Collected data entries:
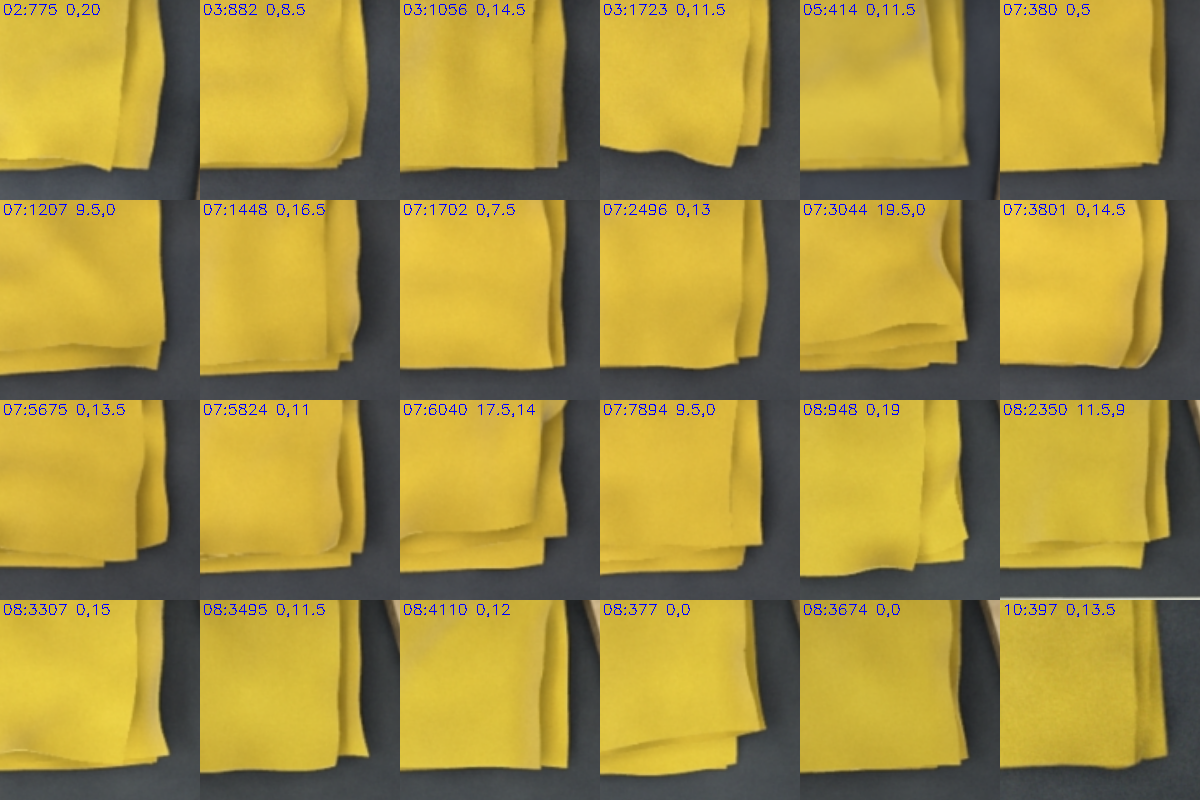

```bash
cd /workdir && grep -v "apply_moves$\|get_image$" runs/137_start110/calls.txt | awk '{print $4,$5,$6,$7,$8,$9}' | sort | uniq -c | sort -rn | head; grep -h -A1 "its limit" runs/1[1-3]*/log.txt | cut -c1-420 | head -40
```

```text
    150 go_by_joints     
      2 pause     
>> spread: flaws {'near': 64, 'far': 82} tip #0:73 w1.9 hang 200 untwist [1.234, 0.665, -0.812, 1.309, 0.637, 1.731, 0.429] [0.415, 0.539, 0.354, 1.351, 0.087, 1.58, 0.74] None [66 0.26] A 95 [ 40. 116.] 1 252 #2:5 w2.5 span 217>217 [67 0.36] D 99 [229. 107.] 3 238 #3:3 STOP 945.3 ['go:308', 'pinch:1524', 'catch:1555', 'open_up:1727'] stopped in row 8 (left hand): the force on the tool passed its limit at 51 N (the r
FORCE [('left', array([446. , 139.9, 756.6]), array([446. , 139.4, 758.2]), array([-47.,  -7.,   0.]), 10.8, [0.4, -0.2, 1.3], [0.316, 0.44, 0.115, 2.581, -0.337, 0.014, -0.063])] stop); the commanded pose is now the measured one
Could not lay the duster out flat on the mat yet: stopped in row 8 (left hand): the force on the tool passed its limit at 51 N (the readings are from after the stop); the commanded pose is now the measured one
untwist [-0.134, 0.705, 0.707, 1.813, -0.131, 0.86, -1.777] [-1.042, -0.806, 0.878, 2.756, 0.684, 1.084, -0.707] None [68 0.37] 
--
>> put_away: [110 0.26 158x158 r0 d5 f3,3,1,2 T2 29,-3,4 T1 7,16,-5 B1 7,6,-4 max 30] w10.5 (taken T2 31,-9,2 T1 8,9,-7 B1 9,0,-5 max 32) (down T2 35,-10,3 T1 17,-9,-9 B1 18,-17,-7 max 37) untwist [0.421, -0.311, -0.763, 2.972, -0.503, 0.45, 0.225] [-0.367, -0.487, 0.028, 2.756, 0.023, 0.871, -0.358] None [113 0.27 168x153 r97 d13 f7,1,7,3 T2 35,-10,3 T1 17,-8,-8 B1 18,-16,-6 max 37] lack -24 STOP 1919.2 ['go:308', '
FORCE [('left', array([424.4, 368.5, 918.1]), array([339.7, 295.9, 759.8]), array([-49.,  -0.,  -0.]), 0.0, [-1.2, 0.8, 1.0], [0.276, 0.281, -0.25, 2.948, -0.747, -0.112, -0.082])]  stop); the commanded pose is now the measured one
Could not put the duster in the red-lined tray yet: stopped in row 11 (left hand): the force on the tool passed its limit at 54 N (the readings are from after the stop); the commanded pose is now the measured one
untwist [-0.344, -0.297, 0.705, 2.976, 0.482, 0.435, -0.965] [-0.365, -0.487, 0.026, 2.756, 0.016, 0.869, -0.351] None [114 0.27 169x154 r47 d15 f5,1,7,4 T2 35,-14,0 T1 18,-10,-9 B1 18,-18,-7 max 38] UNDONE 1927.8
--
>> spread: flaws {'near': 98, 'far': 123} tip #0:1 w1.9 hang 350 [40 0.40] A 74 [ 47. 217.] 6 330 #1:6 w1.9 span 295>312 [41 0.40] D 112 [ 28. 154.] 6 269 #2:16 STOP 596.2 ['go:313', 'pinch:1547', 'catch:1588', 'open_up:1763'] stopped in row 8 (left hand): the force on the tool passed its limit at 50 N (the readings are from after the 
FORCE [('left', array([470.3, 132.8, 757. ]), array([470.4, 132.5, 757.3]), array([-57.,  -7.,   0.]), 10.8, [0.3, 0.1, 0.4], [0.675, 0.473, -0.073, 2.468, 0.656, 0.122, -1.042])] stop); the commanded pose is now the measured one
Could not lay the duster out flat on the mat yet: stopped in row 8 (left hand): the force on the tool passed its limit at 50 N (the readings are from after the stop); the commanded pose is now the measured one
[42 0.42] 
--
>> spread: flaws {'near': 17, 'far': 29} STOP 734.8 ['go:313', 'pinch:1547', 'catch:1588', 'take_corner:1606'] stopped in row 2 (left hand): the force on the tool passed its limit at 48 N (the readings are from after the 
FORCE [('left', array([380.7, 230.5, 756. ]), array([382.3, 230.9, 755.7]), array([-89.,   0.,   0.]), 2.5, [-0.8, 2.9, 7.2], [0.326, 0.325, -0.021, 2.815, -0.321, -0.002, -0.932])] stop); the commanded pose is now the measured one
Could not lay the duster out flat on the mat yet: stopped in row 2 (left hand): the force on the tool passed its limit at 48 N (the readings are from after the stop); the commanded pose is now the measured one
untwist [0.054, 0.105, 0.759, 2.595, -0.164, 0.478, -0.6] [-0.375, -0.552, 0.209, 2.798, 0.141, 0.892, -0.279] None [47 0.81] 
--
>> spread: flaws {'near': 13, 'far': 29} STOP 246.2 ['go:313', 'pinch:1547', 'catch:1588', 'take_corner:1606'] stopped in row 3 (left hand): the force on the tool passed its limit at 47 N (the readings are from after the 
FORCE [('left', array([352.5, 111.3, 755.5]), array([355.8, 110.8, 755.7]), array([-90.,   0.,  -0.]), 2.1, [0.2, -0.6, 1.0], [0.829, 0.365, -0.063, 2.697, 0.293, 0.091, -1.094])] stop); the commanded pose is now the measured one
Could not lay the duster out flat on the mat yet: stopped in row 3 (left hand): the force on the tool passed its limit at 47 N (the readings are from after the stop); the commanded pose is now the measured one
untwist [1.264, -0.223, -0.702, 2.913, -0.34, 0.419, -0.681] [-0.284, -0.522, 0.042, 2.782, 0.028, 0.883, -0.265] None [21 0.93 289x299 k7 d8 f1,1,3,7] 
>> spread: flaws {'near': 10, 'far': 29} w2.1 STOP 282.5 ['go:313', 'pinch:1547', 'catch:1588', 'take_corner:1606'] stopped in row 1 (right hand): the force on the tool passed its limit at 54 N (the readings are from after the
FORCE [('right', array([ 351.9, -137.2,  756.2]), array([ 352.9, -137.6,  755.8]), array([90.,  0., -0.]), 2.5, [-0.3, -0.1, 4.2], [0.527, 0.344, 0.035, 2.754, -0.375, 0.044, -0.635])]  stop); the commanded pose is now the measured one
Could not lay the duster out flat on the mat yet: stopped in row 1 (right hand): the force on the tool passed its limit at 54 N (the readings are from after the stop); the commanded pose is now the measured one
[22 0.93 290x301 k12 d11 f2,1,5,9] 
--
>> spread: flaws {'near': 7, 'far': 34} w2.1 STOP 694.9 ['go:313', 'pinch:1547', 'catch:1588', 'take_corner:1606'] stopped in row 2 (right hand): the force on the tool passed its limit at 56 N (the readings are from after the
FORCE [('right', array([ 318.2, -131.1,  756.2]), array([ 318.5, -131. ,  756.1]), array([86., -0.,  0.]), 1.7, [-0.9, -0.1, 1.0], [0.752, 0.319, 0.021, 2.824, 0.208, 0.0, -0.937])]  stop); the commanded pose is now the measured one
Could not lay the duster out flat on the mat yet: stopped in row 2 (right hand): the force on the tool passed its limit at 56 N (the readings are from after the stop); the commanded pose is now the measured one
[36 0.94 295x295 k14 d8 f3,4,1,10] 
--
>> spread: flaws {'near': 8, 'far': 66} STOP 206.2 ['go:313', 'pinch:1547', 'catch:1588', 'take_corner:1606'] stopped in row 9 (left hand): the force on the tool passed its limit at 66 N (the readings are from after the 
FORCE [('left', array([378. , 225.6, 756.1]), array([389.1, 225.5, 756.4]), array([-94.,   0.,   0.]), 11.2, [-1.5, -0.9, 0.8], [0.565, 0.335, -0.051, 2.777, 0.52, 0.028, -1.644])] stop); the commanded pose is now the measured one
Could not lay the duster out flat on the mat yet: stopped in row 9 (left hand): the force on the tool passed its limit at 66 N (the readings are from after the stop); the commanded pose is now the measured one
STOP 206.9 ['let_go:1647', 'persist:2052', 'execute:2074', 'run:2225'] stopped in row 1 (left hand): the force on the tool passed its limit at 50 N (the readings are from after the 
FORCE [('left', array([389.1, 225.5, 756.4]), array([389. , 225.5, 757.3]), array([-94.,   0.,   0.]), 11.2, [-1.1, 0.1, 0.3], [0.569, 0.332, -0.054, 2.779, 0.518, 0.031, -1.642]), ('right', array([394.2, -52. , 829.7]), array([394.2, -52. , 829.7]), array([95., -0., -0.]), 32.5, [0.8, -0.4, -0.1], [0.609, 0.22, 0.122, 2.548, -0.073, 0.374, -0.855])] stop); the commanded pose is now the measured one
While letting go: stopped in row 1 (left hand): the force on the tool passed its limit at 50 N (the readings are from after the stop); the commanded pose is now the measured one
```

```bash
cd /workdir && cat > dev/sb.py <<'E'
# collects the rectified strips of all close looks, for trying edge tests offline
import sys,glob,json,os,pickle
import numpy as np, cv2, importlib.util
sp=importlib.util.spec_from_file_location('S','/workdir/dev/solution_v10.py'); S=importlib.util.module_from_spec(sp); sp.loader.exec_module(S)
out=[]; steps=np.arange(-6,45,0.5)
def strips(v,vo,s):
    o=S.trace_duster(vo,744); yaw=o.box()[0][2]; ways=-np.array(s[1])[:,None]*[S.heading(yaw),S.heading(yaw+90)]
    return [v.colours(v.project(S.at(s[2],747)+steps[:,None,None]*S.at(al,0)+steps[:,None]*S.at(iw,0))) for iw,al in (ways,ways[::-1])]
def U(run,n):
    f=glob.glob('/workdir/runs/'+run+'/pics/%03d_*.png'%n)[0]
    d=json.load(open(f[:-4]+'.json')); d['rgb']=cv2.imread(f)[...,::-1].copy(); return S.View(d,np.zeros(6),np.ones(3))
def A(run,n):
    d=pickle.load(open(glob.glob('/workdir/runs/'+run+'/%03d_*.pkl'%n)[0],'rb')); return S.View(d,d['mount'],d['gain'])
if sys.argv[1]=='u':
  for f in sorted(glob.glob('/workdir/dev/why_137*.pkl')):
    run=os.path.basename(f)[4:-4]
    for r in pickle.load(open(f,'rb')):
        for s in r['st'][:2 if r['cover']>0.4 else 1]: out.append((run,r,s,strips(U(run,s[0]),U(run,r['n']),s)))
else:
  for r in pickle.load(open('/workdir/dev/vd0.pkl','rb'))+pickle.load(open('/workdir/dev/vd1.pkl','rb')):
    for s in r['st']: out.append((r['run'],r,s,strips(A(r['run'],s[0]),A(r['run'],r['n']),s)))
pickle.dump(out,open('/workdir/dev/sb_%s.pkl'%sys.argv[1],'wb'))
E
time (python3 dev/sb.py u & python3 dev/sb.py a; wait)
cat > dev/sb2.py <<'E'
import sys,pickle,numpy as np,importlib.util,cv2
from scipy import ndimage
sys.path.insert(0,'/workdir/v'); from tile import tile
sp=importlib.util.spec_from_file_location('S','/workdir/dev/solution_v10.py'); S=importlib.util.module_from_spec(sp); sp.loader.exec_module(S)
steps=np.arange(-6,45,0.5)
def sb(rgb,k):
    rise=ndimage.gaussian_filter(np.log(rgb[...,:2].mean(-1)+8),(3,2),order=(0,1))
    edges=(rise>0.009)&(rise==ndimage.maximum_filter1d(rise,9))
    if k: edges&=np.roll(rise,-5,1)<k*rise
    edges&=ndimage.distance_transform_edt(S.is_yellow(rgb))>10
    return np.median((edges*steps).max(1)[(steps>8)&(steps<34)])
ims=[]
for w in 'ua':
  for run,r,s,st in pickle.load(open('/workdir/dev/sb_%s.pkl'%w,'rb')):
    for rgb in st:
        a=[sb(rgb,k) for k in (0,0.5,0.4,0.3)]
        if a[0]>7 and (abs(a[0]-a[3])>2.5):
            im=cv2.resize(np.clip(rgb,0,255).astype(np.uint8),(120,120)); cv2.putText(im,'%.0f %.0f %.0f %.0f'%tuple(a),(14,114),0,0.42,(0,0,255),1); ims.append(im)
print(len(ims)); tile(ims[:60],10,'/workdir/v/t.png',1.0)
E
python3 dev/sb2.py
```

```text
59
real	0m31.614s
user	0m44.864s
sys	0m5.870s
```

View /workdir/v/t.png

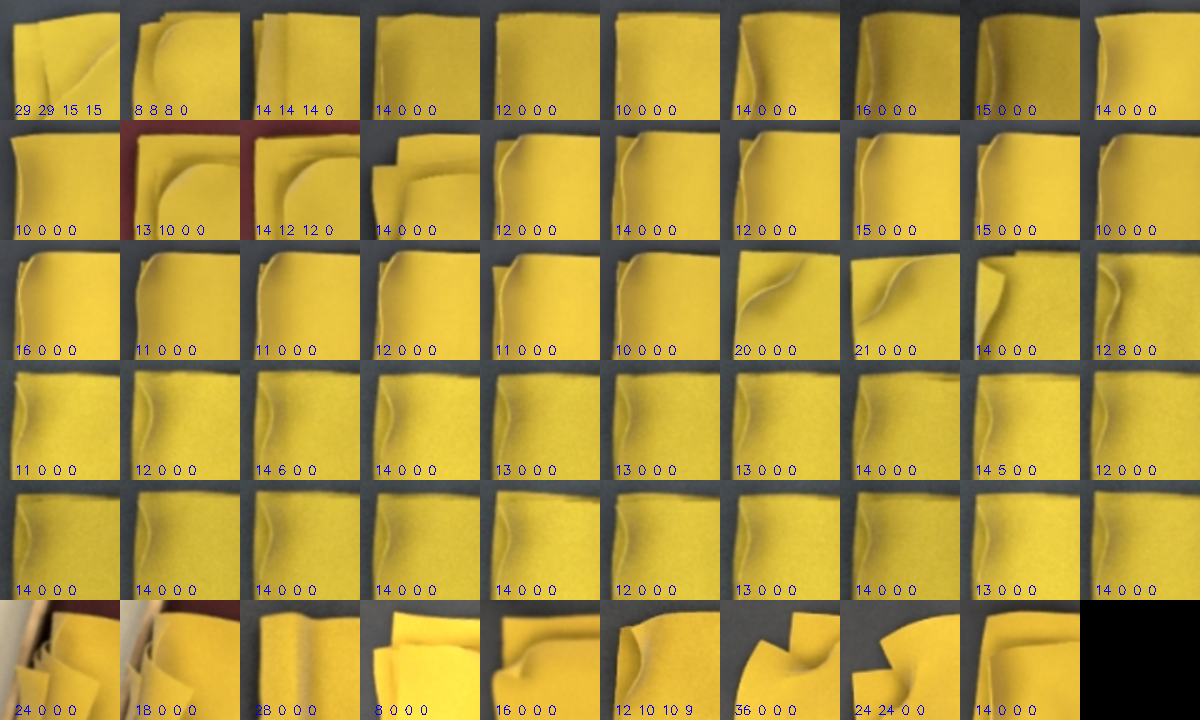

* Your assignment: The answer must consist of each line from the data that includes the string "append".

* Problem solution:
        for s in r['st'][:2 if r['cover']>0.4 else 1]: out.append((run,r,s,strips(U(run,s[0]),U(run,r['n']),s)))
    for s in r['st']: out.append((r['run'],r,s,strips(A(r['run'],s[0]),A(r['run'],r['n']),s)))
            im=cv2.resize(np.clip(rgb,0,255).astype(np.uint8),(120,120)); cv2.putText(im,'%.0f %.0f %.0f %.0f'%tuple(a),(14,114),0,0.42,(0,0,255),1); ims.append(im)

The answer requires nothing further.